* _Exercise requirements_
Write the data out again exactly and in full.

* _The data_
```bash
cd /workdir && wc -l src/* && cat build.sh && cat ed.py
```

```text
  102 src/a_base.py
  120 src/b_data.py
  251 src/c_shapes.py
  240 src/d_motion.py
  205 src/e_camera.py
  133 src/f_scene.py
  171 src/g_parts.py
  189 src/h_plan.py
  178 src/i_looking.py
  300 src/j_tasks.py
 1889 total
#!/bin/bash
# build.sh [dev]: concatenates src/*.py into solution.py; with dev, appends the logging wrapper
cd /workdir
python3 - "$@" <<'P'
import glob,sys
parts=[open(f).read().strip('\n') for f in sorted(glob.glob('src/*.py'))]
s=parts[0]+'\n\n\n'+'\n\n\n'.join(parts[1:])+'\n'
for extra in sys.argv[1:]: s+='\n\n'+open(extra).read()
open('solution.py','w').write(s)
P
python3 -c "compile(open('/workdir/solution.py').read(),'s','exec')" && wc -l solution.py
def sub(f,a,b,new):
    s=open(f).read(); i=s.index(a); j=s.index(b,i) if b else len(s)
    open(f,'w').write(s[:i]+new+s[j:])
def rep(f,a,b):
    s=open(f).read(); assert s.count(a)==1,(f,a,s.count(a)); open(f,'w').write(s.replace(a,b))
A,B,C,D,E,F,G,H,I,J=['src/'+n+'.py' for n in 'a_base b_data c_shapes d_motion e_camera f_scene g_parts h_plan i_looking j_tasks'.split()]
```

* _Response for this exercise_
```bash
cd /workdir && wc -l src/* && cat build.sh && cat ed.py
```

```text
  102 src/a_base.py
  120 src/b_data.py
  251 src/c_shapes.py
  240 src/d_motion.py
  205 src/e_camera.py
  133 src/f_scene.py
  171 src/g_parts.py
  189 src/h_plan.py
  178 src/i_looking.py
  300 src/j_tasks.py
 1889 total
#!/bin/bash
# build.sh [dev]: concatenates src/*.py into solution.py; with dev, appends the logging wrapper
cd /workdir
python3 - "$@" <<'P'
import glob,sys
parts=[open(f).read().strip('\n') for f in sorted(glob.glob('src/*.py'))]
s=parts[0]+'\n\n\n'+'\n\n\n'.join(parts[1:])+'\n'
for extra in sys.argv[1:]: s+='\n\n'+open(extra).read()
open('solution.py','w').write(s)
P
python3 -c "compile(open('/workdir/solution.py').read(),'s','exec')" && wc -l solution.py
def sub(f,a,b,new):
    s=open(f).read(); i=s.index(a); j=s.index(b,i) if b else len(s)
    open(f,'w').write(s[:i]+new+s[j:])
def rep(f,a,b):
    s=open(f).read(); assert s.count(a)==1,(f,a,s.count(a)); open(f,'w').write(s.replace(a,b))
A,B,C,D,E,F,G,H,I,J=['src/'+n+'.py' for n in 'a_base b_data c_shapes d_motion e_camera f_scene g_parts h_plan i_looking j_tasks'.split()]
```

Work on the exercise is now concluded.